Из «Яснополянских записок» Душана Петровича Маковицкого 5 ноября

«В 10 часу дня Л. Н. в полубреду настаивал, чтобы что-то „делать дальше“. Мы стали ему читать „Круг чтения“, сначала я, потом Варвара Михайловна, потом Татьяна Львовна, которую Л. Н. спрашивал, благодаря ее за что-то, и сказал: „Милая Таня“.

Прочли три раза подряд 5 ноября „Круга чтения“.

Когда перестали читать, Л. Н. сейчас же спросил:

— Ну, что дальше? Что написано здесь? — настойчиво. — Что написано здесь? Только ищи это… Нет, сейчас от вас не добудешь ничего.

Последнюю фразу говорит Л. Н. почти плачущим голосом и, повертывая голову, ложится.

— Что нынче было?»[250]

5 ноября. 12 часов дня

[Официальный бюллетень:

«Ночь почти не спал, часто впадал в забытье, бредил, под утро успокоился. Температура вечером 38,4, утром 37,1; пульс 120 с частыми перебоями, дыхание 40. Местные явления в легком без перемены. Изжога и частая икота. Очень большая слабость, сознание ясно. Врачи: Никитин, Маковицкий, Семёновский, Беркенгейм»[251]].

Из книги Александра Борисовича Гольденвейзера «Вблизи Толстого»

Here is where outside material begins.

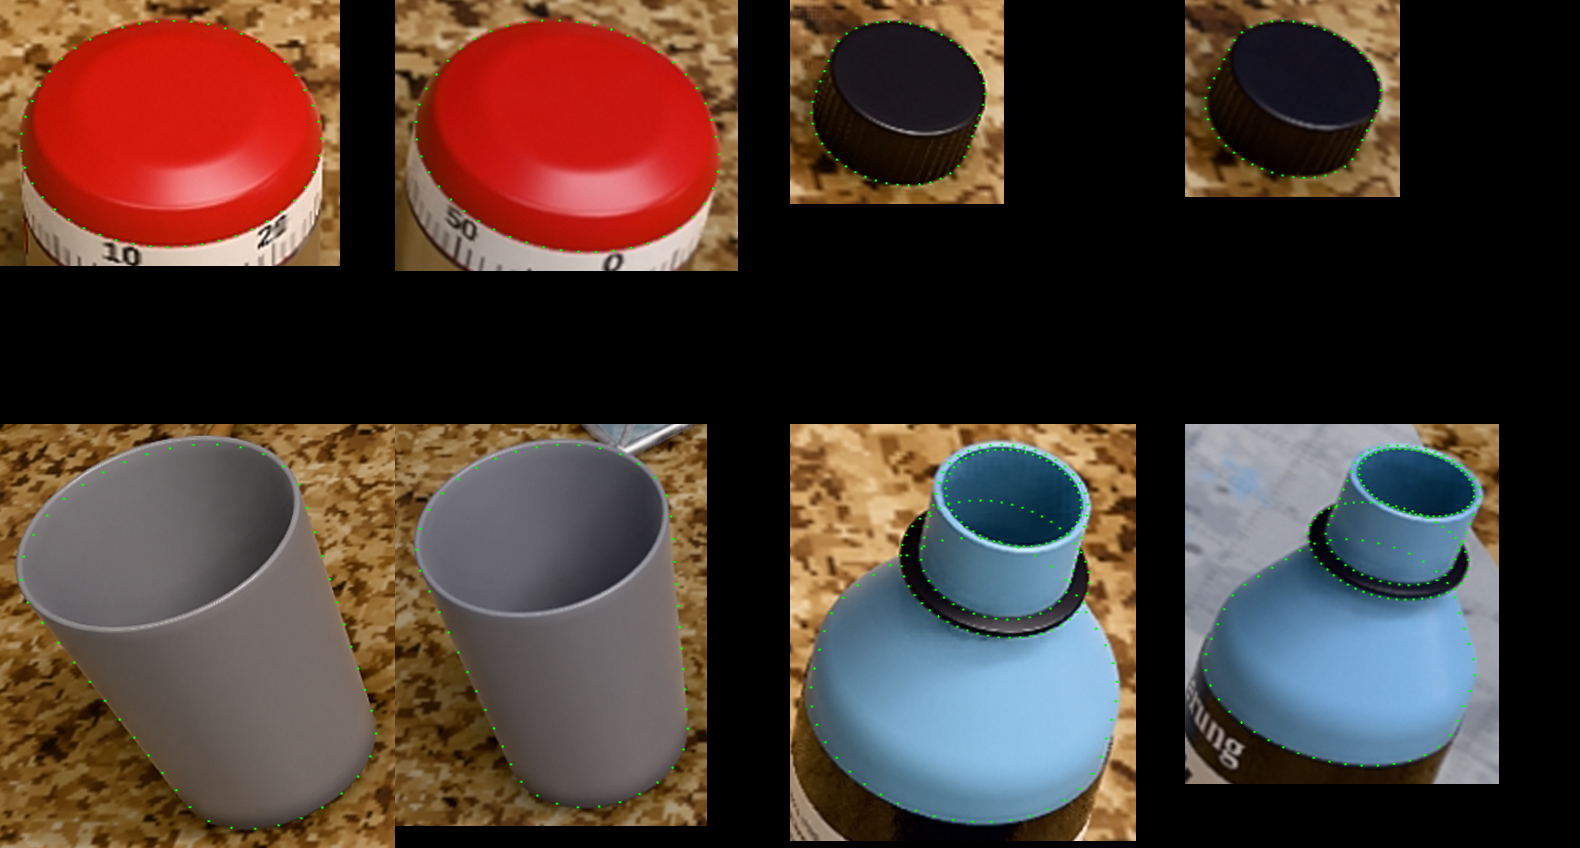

«5 ноября. С утра Л. Н. слаб, но ему скорее немного лучше, чем с вечера, и особенно ночью. Л. Н. всех узнает, разумно отвечает на нужные вопросы, но все-таки часто впадает в забытье.

Утром приехал из Москвы Г. М. Беркенгейм. Он очень озаботился улучшением окружающей Л. Н. обстановки: велел вынести лишние вещи, вычистить все кругом. Заставил по нескольку раз в день мыть полы во всем домике. Обратил внимание на то, чтобы Л. Н. хоть немного питался.

Л. Н. попил немного молока и съел ложечки три овсянки. Беркенгейм советовал даже дать Л. Н. бульону, но на это Александра Львовна и другие никто не согласился.

Григорий Моисеевич предложил Л. Н. кефиру.

Л. Н. необыкновенно трогателен. Нынче он часто в полубреду; в минуты ясного сознания он говорит только ласковые слова…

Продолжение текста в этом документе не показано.